Assessment reports>N1 Bridge>High findings>Insufficient block validation
Category: Coding Mistakes

Insufficient block validation

High Severity
Medium Impact
Low Likelihood

Description

A block consists of the following fields:

pub struct Block {
    pub facts: BlockFacts,
    pub finalized: bool,
    pub slot_proposed: u64,
}

pub struct BlockFacts {
    pub prev_state_facts: StateFacts,
    pub next_state_facts: StateFacts,
    pub da_commitment: [u8; 32],
    pub withdrawal_root: [u8; 32],
}

pub struct StateFacts {
    pub app_state_commitment: [u8; 32],
    pub deposit_root: [u8; 32],
    pub last_deposit_index: u64,
    pub last_action_id: u64,
}

The propose_block instruction takes a BlockFacts struct as an argument to propose a new block to the bridge program, and it can only be run by the account set as the operator.

The operator is meant to be untrusted, so the implementation performs some validation on the block to assert that the block is correct.

It currently validates the following:

  1. The block is proposed by the operator.

  2. The data-availability (DA) fact is finalized.

  3. The last deposit (if supplied) hashes to the provided deposit root in the next state facts.

And when a block is finalized via the finalize_block instruction, it performs some additional validation:

  1. The previous state facts should match the current state facts.

  2. The block has not been previously finalized.

  3. The block has existed for enough time (based on challenge_period_slots).

However, the last_deposit account in the propose_block instruction does not have sufficient validation:

#[account(
    seeds = [DEPOSIT_SEED, &facts.next_state_facts.last_deposit_index.to_le_bytes()],
    bump,
)]
pub last_deposit: Option<Account<'info, Deposit>>,

Even if a last deposit does exist, it can still be set to None since the account is wrapped in an Option.

This messes up the validation for last_deposit_index and deposit_root for the next state facts:

match (
    facts.next_state_facts.last_deposit_index,
    facts.next_state_facts.deposit_root,
    &ctx.accounts.last_deposit,
) {
    (0, root, None) if root == [0; 32] => (),
    (_, root, Some(d)) if root == d.hash() => (),
    _ => return err!(BridgeError::InvalidDepositRoot),
};

A block can be proposed with a last_deposit_index set to zero and an empty deposit_root if last_deposit is set to None, even if a last deposit does exist.

In addition, there is no validation for the withdrawal_root field as well as the app_state_commitment, last_action_id, and last_deposit_index fields in the next state facts.

Impact

Invalid values for app_state_commitment, last_action_id, last_deposit_index, and deposit_root can cause errors in off-chain bridge infrastructure that trusts these values to be correct.

An invalid Merkle root for withdrawal_root would allow an attacker to verify any withdrawal proof and drain funds from the bridge. However, this would require a compromised bridge operator to propose and finalize a malicious block.

Recommendations

Implement validation for fields that can be validated on chain.

For example, the last_deposit account should never be None if there has been a previous deposit.

Remediation

The issue has been acknowledged by Layer N, and the team intends for most block validation to happen off chain via manual intervention or a challenge mechanism, as mentioned in Discussion point ref.

Some extra checks were added in , and the following comment was provided:

A block is allowed to be proposed covering a smaller range of deposits than available at proposal time.
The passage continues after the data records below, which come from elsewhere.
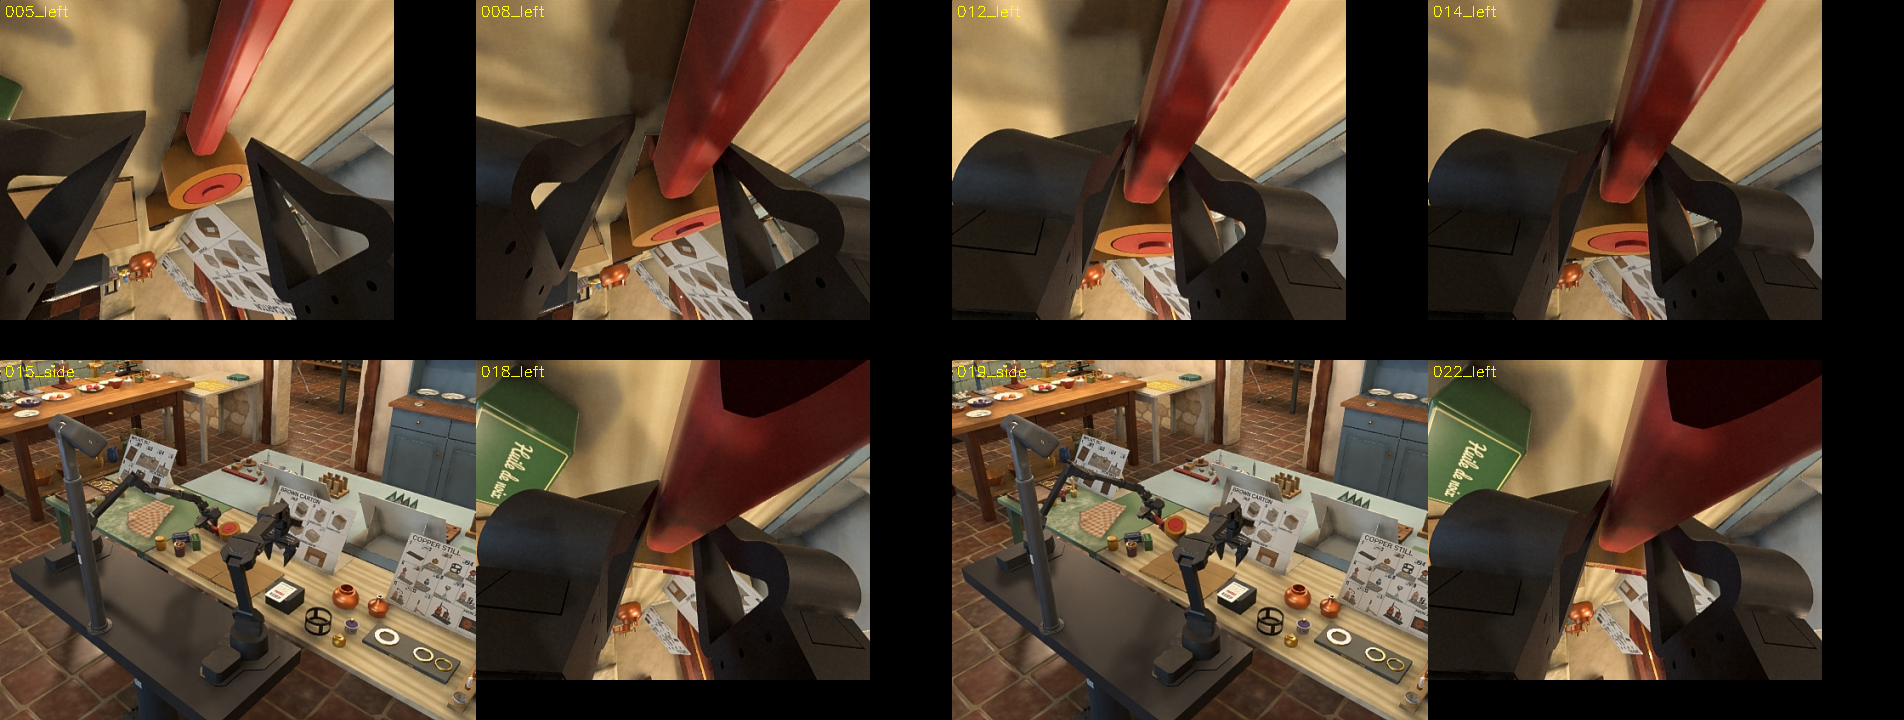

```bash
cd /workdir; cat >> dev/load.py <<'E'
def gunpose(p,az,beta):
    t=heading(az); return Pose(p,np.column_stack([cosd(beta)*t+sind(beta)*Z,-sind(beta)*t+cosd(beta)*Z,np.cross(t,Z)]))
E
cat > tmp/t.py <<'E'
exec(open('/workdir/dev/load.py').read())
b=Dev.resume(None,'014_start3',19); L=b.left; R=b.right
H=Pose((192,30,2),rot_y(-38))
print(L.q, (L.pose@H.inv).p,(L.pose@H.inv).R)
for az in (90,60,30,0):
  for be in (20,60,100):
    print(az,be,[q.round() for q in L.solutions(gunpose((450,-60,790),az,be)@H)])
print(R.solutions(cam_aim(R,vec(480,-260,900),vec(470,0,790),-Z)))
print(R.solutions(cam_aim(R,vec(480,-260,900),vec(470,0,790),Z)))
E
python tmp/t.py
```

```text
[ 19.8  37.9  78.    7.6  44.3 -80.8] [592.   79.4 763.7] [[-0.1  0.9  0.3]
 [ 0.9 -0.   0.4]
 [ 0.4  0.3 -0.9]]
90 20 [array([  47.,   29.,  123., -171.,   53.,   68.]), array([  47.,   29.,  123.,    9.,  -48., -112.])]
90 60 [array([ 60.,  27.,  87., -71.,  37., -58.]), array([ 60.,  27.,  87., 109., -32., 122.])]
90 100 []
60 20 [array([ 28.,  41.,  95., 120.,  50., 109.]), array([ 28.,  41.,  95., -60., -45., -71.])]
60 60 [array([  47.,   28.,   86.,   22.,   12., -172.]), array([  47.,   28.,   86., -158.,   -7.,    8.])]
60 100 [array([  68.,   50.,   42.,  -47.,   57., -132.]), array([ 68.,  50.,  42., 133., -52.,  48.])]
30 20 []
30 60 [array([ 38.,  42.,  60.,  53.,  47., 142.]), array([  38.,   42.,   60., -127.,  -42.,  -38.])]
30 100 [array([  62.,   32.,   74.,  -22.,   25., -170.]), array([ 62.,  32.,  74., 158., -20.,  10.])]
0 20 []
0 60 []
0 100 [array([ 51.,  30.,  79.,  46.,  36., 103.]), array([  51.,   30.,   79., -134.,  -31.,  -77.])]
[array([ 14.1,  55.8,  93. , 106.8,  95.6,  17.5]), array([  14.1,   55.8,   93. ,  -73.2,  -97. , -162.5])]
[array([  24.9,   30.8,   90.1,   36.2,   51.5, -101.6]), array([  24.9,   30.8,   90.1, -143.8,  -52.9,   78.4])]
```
Off-chain bridge infrastructure that should NOT trust these values to be

correct as they belong to an unfinalized block.

Furthermore, an invalid Merkle root for withdrawal_root would NOT allow an attacker to verify any withdrawal proof and drain funds from the bridge as that would require the block to be finalized.

While finalization is intended for the operator, there is no trust assumption on the signer selecting valid blocks to finalize. There is however a (planned) monetary incentive on the proposer. The validation of a block prior to finalization is done by the contract through proposal and finalization-time checks AND our fraud-proof challenge mechanism (planned) / manual review during longer challenge-period + manual intervention (interim).